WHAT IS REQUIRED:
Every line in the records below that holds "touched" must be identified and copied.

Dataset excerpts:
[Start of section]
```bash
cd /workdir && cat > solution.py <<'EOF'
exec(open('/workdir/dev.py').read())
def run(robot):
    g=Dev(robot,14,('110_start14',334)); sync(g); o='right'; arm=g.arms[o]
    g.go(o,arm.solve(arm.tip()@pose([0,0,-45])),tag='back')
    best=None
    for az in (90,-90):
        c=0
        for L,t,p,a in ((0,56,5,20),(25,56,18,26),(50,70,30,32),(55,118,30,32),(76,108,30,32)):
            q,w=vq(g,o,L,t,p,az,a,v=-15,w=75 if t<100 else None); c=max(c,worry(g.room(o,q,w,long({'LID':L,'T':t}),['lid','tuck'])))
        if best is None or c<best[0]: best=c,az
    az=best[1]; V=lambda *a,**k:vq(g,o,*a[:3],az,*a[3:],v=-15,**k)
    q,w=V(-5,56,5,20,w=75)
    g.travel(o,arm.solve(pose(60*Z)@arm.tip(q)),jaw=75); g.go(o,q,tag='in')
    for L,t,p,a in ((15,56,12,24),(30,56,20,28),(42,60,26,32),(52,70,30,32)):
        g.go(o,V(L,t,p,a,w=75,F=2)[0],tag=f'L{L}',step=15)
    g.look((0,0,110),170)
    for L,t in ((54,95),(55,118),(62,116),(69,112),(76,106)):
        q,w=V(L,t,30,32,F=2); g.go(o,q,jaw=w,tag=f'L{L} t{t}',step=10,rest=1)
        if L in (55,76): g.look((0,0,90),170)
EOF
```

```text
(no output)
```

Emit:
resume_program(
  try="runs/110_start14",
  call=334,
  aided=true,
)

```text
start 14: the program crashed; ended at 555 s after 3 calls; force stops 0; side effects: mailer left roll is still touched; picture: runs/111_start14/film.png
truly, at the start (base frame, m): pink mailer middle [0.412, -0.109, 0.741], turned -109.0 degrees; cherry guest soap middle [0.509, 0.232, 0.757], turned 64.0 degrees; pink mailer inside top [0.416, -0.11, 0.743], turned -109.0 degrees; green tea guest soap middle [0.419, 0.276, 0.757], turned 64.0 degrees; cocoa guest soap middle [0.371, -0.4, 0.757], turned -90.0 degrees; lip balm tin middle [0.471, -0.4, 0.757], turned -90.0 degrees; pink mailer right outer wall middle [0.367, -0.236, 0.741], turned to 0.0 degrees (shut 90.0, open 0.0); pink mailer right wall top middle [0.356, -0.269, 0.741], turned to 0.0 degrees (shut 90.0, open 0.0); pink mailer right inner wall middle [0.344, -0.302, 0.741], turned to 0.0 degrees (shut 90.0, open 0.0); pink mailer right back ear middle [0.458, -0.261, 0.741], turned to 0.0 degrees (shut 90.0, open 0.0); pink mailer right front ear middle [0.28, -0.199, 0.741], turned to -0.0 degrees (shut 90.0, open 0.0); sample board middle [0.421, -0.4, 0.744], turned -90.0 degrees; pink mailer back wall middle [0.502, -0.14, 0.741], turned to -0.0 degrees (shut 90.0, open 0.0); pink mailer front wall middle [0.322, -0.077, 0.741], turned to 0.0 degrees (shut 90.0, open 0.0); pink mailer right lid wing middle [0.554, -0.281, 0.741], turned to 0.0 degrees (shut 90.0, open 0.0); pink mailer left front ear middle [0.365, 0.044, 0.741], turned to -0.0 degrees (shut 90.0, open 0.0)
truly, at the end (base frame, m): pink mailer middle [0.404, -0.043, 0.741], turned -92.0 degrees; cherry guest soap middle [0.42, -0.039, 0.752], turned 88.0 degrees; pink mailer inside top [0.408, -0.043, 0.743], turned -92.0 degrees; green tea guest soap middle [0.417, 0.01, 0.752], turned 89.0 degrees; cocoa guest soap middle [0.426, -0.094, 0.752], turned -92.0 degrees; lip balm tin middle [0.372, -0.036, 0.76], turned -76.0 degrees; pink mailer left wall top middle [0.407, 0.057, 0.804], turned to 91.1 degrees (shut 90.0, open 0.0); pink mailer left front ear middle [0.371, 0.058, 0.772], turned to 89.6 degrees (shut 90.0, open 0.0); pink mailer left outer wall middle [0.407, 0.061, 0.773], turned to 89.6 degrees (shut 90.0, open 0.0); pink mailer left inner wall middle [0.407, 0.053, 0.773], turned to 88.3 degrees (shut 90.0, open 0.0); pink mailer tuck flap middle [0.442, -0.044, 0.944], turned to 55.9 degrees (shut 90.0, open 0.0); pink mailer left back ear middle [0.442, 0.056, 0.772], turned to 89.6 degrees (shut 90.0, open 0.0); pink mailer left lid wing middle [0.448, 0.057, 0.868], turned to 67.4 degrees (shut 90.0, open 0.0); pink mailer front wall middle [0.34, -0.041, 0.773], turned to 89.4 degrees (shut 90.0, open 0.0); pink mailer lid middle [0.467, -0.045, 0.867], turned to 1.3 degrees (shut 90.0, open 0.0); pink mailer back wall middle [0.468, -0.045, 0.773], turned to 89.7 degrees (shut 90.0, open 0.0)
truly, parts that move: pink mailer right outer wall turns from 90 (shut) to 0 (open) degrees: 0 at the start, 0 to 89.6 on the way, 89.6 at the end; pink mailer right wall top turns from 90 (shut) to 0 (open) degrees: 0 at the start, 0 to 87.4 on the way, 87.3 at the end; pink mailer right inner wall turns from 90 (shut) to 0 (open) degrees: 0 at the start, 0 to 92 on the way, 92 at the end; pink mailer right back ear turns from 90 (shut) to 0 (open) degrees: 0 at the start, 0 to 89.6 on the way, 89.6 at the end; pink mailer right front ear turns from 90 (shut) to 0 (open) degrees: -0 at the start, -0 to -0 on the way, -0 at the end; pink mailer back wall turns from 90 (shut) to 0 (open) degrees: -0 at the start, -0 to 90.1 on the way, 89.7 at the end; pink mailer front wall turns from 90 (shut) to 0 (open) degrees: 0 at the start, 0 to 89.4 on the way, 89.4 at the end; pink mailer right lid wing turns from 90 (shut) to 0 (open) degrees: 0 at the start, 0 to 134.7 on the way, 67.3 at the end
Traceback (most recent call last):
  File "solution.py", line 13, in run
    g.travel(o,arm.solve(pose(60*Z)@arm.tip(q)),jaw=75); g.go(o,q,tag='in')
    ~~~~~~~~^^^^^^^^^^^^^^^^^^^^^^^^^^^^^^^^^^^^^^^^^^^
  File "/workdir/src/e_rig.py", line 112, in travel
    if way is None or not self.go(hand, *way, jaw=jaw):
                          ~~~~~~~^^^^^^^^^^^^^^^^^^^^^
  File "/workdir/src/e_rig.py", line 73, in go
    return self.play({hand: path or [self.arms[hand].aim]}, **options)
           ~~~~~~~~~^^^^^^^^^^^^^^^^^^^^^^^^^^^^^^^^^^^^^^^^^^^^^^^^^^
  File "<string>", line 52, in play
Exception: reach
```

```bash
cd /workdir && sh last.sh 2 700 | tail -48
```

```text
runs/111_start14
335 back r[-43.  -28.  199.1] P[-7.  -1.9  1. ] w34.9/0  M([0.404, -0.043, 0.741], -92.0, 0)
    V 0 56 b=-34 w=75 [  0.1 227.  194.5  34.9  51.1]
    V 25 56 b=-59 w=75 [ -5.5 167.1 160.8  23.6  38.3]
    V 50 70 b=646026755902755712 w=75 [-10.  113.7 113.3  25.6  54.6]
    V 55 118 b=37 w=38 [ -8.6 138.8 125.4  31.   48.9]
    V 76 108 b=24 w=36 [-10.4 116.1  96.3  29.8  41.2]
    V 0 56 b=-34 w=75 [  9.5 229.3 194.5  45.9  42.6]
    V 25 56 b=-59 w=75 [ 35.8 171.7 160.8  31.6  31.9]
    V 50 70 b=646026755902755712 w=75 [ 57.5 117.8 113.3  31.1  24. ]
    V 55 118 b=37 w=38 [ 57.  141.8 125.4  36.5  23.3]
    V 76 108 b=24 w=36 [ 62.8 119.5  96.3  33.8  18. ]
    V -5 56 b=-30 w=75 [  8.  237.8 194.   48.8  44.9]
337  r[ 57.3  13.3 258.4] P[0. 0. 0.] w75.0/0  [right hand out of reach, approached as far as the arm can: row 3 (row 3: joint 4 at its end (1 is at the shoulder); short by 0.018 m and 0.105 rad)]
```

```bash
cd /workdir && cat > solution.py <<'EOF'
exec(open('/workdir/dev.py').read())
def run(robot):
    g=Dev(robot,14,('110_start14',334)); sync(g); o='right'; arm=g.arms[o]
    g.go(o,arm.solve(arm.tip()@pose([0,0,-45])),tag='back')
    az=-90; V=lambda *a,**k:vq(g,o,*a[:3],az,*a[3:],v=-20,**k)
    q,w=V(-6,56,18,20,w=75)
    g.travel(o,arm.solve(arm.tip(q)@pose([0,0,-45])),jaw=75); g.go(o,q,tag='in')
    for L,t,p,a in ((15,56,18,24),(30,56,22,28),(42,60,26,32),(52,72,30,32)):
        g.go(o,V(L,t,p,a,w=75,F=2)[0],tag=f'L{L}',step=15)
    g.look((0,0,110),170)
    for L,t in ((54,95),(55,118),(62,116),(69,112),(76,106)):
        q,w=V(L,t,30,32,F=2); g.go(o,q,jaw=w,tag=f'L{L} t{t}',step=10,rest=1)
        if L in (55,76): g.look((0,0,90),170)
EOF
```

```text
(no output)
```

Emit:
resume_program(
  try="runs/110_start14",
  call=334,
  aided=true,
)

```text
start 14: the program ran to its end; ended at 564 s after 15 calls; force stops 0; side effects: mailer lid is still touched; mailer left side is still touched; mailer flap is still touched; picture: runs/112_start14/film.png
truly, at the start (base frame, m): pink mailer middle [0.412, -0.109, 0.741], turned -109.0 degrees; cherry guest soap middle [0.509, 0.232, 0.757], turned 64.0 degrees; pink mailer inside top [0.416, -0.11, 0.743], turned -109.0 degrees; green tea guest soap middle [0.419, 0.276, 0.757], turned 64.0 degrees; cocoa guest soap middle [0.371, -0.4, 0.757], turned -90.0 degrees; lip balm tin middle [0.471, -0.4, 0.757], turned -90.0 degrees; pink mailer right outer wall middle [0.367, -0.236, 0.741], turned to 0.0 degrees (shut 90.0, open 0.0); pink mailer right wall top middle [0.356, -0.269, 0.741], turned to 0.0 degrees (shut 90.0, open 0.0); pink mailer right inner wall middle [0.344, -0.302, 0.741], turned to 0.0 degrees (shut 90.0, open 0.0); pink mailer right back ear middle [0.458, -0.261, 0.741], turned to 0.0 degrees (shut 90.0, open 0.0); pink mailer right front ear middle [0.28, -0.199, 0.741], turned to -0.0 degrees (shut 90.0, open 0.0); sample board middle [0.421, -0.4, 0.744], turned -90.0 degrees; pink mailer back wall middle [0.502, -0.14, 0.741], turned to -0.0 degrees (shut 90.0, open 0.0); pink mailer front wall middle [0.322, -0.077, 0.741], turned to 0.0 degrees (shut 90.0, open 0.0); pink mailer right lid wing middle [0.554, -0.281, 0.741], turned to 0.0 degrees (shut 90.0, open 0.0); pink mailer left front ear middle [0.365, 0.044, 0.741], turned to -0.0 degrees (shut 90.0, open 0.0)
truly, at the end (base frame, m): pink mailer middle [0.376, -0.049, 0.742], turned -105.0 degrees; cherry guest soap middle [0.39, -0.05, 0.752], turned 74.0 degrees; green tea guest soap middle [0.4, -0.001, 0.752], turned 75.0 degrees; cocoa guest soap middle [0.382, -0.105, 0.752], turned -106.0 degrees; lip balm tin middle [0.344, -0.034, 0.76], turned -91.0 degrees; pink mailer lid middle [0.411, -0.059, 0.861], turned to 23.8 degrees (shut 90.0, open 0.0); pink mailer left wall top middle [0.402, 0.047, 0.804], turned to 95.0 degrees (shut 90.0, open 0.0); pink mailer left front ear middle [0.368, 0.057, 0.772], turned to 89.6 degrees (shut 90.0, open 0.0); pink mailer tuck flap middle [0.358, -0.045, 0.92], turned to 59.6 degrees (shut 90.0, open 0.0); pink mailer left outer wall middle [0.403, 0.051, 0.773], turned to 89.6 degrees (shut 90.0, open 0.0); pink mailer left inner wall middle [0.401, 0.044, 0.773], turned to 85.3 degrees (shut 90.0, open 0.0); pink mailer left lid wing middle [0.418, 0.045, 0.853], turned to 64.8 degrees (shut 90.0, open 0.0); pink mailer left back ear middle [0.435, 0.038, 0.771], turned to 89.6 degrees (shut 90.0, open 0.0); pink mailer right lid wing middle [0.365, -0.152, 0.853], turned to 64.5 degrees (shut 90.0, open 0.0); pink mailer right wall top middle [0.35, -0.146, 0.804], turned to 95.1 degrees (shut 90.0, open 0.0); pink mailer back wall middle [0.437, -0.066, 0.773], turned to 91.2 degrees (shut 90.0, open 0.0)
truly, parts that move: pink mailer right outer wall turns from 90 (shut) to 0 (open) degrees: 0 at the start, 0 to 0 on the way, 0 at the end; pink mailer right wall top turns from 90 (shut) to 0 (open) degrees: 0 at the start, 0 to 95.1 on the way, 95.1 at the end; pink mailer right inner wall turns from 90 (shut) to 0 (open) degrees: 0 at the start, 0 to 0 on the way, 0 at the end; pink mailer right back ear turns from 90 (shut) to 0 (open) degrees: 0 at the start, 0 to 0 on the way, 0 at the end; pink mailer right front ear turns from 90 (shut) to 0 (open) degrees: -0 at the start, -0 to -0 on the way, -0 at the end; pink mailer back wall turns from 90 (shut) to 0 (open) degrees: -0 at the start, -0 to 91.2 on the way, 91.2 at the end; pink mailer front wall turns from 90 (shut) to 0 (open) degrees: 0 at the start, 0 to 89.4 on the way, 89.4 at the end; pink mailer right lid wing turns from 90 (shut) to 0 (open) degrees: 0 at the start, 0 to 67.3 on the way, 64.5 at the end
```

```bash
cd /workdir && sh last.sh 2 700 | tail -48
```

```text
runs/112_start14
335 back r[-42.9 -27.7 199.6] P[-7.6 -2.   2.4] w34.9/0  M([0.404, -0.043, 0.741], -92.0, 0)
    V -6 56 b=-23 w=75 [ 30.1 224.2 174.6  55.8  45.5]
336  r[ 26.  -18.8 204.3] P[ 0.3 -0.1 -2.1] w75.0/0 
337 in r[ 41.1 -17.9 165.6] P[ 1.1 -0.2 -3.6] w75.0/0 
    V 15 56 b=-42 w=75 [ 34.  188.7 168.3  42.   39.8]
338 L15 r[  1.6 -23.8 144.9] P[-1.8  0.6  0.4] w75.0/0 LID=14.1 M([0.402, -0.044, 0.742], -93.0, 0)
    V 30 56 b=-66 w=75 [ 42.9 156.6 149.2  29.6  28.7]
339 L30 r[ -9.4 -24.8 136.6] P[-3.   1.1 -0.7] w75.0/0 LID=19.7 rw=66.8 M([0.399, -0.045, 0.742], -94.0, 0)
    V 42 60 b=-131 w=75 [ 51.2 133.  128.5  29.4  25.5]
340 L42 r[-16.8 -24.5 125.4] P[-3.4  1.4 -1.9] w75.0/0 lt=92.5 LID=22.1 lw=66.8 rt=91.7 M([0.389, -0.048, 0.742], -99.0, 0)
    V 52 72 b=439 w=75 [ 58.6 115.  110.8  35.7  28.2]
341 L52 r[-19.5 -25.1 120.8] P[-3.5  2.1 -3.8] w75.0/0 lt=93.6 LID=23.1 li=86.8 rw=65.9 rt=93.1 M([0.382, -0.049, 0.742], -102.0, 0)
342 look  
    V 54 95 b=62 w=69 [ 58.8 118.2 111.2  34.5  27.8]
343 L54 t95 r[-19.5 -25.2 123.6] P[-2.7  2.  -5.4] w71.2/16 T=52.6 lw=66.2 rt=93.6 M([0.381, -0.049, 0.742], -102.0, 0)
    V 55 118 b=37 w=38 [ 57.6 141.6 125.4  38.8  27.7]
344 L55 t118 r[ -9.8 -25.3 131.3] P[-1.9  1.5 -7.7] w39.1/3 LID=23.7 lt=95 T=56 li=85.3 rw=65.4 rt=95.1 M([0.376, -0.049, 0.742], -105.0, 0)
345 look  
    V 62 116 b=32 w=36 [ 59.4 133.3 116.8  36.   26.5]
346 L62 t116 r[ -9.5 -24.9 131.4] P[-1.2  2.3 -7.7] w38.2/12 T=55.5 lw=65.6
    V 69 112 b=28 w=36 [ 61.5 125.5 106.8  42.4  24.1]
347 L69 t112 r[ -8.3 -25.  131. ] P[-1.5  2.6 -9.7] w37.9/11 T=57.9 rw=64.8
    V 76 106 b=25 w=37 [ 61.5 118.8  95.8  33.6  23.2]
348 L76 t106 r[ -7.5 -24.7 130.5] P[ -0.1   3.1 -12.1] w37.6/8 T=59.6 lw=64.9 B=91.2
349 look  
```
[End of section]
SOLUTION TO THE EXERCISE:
start 14: the program crashed; ended at 555 s after 3 calls; force stops 0; side effects: mailer left roll is still touched; picture: runs/111_start14/film.png
start 14: the program ran to its end; ended at 564 s after 15 calls; force stops 0; side effects: mailer lid is still touched; mailer left side is still touched; mailer flap is still touched; picture: runs/112_start14/film.png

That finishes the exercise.